A fierce and fascinating debate broke out over the cover photo on Time magazine’s April 27, 2009, print edition. Time paid a pittance for the picture of a glass jar semi-filled with coins, for a story on Americans’ newly frugal ways in the wake of the financial meltdown. The amount was much less than what big magazines normally pay for cover art, and that made a lot of professional photographers furious.
They should get over it. But they and their gifted-amateur and part-timer peers—especially the ones capturing breaking news events—should start agitating for some better marketplaces than the ones available today. As I noted in Chapter 4, I’m not a fan of a system that tells people they should be contributing their work to profitable corporations for nothing more than a pat on the back.
The freelance system of the past was inefficient. If you had a great picture, your options were limited. But as the Time photo suggests, the marketplace in the Internet era has changed irrevocably. Someone with a camera (probably part of a phone) almost always will be in a position to capture relevant still photos and/or, increasingly, videos of newsworthy events. We’ll have more valuable pictures, not less, and production values will take second place to authenticity and timeliness.

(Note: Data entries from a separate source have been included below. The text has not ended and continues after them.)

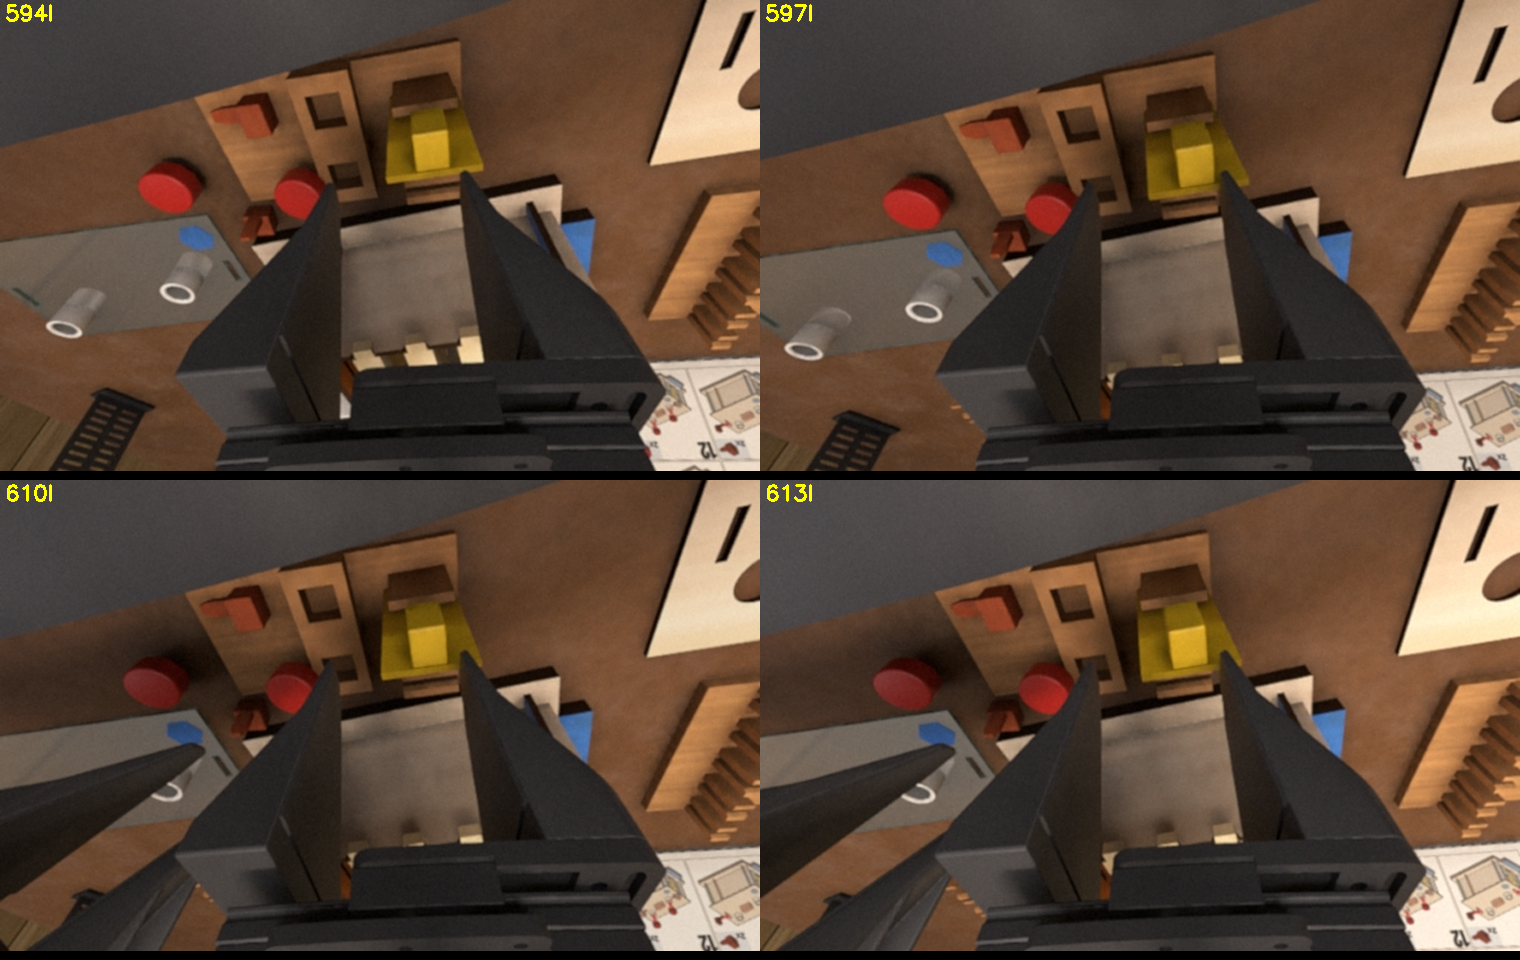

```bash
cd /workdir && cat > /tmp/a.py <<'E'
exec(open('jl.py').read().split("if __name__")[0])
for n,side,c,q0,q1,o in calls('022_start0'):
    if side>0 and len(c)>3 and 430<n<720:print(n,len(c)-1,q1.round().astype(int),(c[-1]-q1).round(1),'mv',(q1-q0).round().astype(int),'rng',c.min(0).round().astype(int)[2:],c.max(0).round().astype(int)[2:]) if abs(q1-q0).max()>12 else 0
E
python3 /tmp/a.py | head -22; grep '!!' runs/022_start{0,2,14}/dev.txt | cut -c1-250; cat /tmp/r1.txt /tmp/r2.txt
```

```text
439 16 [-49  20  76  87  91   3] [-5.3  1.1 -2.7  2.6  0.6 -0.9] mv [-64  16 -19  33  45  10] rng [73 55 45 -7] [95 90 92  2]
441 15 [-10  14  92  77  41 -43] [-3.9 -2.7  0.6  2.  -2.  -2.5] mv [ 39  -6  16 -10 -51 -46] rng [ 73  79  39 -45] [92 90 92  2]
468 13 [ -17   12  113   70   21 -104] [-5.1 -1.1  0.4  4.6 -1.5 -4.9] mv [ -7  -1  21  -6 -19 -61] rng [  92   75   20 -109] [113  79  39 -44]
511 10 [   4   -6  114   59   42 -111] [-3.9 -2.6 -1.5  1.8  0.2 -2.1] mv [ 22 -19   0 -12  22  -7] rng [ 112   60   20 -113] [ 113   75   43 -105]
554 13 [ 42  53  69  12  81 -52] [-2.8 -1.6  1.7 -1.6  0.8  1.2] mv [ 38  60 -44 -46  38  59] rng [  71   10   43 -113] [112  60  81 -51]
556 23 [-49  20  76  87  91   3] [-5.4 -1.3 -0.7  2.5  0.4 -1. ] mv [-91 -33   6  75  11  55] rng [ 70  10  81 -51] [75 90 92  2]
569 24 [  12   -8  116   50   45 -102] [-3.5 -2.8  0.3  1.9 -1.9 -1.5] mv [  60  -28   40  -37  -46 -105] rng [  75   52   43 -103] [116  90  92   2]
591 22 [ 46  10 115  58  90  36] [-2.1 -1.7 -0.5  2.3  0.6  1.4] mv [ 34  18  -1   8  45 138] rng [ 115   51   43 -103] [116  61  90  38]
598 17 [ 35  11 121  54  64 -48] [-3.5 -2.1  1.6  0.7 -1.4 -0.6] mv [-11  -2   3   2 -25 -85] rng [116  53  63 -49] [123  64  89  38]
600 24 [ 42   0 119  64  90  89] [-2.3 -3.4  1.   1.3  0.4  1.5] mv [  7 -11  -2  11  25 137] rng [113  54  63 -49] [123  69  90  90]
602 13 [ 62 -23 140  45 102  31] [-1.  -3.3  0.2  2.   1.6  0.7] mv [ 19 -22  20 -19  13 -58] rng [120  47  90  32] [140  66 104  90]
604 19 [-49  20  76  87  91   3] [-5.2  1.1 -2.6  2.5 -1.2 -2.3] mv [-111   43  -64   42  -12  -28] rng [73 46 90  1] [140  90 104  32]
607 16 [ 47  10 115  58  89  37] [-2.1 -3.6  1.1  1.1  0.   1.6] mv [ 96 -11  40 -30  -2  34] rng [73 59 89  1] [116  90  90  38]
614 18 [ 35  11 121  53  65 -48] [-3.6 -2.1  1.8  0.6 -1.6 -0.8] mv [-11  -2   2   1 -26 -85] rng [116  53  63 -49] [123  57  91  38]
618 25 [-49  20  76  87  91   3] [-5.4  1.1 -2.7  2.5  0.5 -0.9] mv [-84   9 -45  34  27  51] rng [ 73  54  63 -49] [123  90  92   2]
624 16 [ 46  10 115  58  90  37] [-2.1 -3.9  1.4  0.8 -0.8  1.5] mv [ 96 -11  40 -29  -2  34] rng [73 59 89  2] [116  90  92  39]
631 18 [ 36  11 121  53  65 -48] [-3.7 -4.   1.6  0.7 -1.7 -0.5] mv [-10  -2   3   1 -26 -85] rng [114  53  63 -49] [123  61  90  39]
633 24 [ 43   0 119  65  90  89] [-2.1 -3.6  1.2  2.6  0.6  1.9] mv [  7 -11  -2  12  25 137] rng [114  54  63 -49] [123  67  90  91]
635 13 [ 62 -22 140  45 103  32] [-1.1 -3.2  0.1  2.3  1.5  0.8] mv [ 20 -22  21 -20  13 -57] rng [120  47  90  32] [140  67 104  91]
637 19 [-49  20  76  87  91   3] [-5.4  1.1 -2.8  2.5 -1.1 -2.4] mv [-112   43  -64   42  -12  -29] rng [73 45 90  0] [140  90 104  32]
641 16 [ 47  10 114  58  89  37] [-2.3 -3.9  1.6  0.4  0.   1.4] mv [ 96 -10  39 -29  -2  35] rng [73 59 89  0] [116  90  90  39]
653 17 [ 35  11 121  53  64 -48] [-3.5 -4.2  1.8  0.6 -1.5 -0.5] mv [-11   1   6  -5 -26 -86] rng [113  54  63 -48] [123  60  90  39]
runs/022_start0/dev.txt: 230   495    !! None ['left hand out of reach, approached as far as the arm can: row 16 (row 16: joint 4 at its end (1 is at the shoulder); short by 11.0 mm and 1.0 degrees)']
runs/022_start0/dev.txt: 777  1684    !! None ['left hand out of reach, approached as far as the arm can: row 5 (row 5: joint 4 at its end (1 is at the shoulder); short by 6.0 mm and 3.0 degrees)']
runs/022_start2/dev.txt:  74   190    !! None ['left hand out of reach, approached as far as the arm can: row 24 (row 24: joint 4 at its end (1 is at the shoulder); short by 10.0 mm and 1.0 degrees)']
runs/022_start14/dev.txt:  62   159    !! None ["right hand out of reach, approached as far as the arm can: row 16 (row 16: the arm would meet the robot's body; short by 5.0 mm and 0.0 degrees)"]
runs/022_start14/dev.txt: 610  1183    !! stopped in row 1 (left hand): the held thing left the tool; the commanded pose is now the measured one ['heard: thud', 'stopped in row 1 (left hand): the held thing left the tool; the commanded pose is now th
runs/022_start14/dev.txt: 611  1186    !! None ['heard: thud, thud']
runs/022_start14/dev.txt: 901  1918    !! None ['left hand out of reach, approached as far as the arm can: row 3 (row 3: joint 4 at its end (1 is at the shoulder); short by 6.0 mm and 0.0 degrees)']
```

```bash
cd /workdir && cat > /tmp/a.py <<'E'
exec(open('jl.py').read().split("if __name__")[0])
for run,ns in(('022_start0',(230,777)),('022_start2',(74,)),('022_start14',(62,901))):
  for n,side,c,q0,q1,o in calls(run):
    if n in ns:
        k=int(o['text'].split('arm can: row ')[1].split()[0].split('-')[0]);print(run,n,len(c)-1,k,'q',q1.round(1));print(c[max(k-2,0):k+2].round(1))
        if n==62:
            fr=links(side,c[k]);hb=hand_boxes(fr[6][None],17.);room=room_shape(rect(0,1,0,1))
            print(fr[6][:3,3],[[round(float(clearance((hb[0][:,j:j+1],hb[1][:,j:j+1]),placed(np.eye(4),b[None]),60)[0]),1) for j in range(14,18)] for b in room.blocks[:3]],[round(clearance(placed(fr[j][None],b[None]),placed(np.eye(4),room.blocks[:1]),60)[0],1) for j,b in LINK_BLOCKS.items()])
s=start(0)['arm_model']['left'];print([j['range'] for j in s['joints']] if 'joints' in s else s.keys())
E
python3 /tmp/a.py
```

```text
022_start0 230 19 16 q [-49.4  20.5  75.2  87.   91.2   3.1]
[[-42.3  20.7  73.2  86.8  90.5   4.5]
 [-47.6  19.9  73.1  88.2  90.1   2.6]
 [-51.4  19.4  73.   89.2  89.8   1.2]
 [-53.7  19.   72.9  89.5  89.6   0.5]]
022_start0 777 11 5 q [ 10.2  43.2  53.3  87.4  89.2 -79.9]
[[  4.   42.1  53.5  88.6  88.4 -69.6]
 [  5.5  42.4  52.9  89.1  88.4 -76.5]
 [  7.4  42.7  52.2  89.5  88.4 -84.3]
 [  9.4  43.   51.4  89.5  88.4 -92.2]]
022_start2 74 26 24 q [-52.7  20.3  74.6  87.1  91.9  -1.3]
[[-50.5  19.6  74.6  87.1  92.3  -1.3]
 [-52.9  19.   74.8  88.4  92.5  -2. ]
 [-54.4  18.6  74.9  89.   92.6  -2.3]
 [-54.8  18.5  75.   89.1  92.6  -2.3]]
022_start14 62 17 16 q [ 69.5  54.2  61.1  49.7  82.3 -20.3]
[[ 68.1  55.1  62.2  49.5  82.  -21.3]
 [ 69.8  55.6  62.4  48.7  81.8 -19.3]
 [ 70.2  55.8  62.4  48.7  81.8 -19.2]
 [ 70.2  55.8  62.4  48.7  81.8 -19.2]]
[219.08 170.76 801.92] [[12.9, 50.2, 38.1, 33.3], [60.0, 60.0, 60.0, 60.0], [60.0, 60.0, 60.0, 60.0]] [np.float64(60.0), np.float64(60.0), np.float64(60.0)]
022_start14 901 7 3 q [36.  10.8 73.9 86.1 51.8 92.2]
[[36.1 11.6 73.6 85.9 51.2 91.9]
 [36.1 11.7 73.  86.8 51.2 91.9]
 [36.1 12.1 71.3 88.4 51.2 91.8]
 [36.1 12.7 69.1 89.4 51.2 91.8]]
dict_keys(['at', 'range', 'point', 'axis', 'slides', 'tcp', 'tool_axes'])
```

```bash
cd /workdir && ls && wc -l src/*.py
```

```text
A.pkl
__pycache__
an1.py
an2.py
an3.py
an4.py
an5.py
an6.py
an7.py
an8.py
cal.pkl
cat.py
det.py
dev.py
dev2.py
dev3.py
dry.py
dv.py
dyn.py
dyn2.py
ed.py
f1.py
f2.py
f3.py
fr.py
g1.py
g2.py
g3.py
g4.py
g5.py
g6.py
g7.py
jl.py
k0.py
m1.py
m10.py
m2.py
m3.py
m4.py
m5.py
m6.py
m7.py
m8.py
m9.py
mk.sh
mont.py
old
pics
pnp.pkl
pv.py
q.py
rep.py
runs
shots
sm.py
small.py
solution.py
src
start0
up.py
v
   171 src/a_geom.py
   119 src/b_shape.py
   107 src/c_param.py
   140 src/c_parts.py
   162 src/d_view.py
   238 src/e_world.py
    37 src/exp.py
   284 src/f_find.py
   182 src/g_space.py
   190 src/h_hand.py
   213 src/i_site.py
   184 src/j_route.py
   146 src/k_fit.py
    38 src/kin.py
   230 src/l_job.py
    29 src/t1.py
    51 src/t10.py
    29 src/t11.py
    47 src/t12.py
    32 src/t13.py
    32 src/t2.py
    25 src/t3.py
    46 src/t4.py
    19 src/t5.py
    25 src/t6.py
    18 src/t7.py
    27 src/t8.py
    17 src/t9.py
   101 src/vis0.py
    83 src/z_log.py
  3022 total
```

This is also becoming more and more the case for what journalists call “feature photography.” As anyone who spends any serious time on Flickr already knows, amateur photographers are doing incredible work. Few of them can match the consistent quality of what the pros do, but they don’t have to. Every one of us is capable of capturing one supremely memorable image. Whatever you’re looking for, you can find it on Flickr or other photo sites, including the stock-photos service where Robert Lam listed the picture that ended up on Time’s cover. According to a conversation thread on the Model Mayhem photo community site, which includes some strenuous objections from pro photographers, Time paid Lam $30 for the photo.
It does strike me as absurd that a huge magazine with huge circulation can get an image like Lam’s for so little money. But that was his choice, and it was Time’s choice to take advantage of the low price he was asking.
Just as some people gladly take the New York Times’s absurdly low pay when their freelance articles make it into the paper’s news and op-ed pages, some photographers gladly sell their work for peanuts to Time. They have their own reasons, which can range from getting valuable exposure—so they can (try to) charge more for subsequent work—to not needing the higher rates that staffers and more famous people can demand.
This gets trickier, it seems to me, when it comes to breaking news, where news organizations derive enormous benefits from having the right image or video at the right time, and too frequently get it for less than peanuts. Indeed, practically every news organization now invites its audience to submit pictures and videos, in return for which the submitters typically get zip.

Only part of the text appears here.